If the question is meant to apply to actual monkeys with their nonrandom motor behavior, then it is something else entirely. I would be tempted to say that the probability of producing Hamlet does not approach $1$ as time approaches infinity, but I'm not sure off the top of my head how to justify this.
If you have an infinite number of monkeys, then an infinite subset of them will just sit and type out Hamlet, letter-for-letter, straight away. So after a few hours you will have an infinite number of copies of Hamlet.
If you have a finite number of monkeys then you may have to wait. But given in infinite amount of time (and immortal monkeys, etc.), you'll get your Hamlet. Eventually.

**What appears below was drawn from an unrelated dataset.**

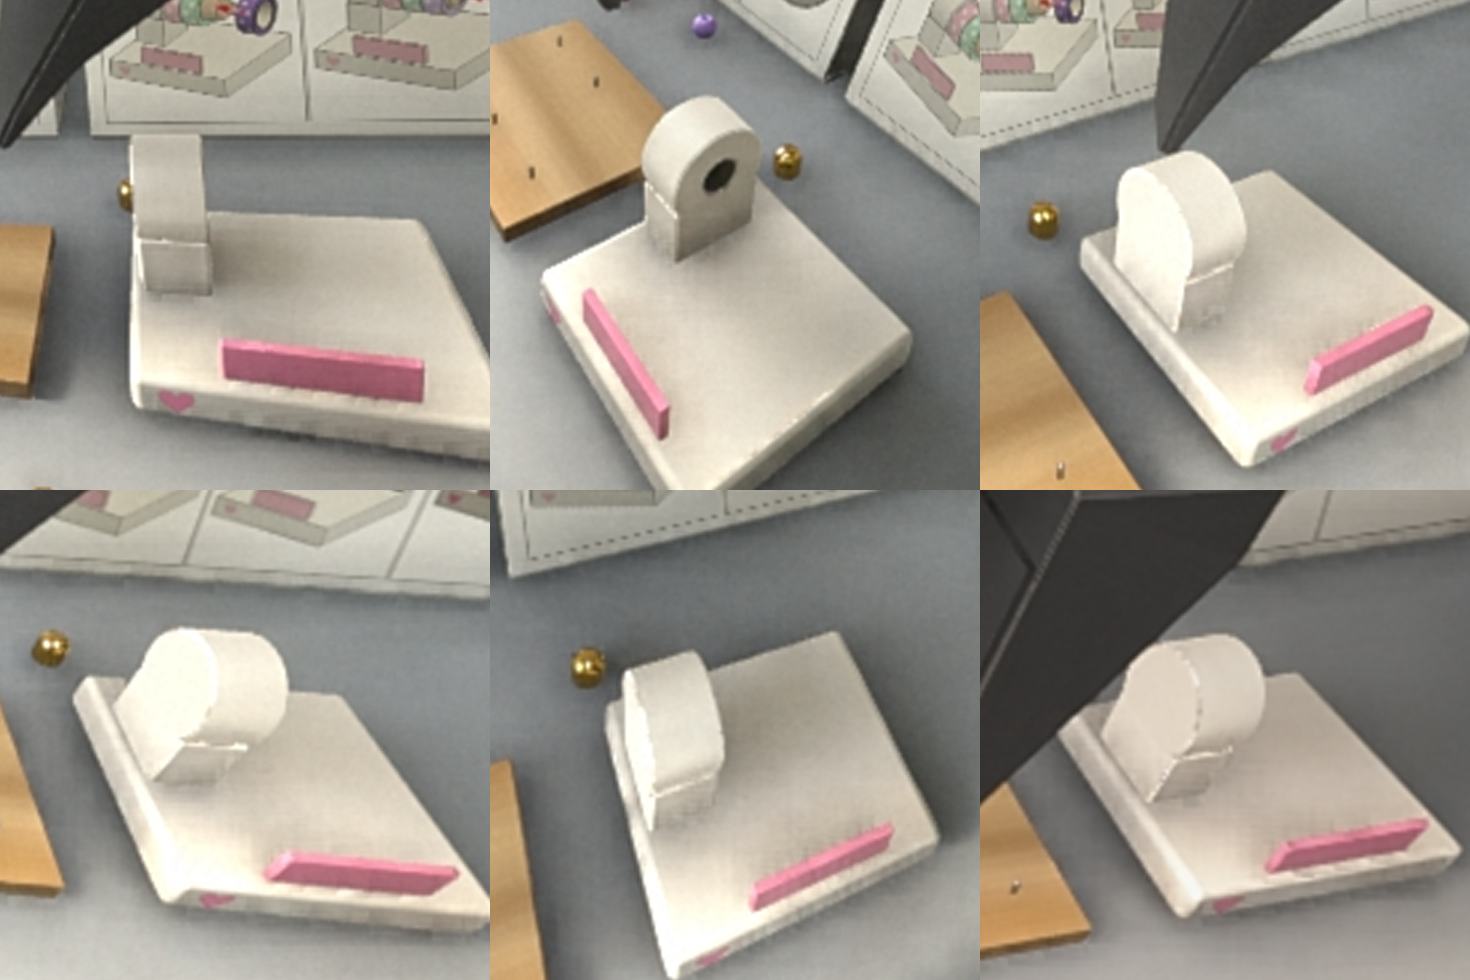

You don’t even need an infinite number of monkeys! For any $\epsilon > 0$ and $k \geq l(\text{Hamlet})$, there is some number $N$ such that $N$ monkeys at typewriters, each typing for $k$ keystrokes, will produce a copy of Hamlet with probability greater than $1-\epsilon$. (This holds under some quite weak conditions on our model of monkey typing.)
This is an example of the general “soft analysis to hard analysis” principle, championed by Terry Tao among others: most any proof in analysis may be transformed into a proof of a quantitative statement such as the one above.
This can be made precise in some generality using various rather beautiful proof-theoretic methods, such as variants of Gödel’s Dialectica translation; lovely results along these lines have been obtained by e.g. Avigad, Gerhardy and Towsner. In this particular case, the bounds we get will of course depend on the model of monkey typing used.
For instance, if we assume that the keystrokes are independently uniformly distributed, if our Hamlet-recognition criterion is case-, punctuation- and whitespace-insensitive, then for the case $k = l(\text{Hamlet})$,
$$N = \left\lceil \frac{\log \epsilon}{\log \left(1 - \frac{1}{26^{l(\text{Hamlet})}}\right)}\right\rceil$$
will work. (The proof is an exercise for the reader.)
Project Gutenberg’s copy of Hamlet (first folio) weighs in at 117,496 alphanumeric characters. So if we want to produce Hamlet (first folio) with probability 1/2, in the minimal number of keystrokes, then by some quick slapdash estimating (rounding up a little to be on the safe side), something like $10^{170,000}$ monkeys should certainly suffice!
I guess empirical testing is out — ethical controls are so tricky. Anyone want to run some simulations?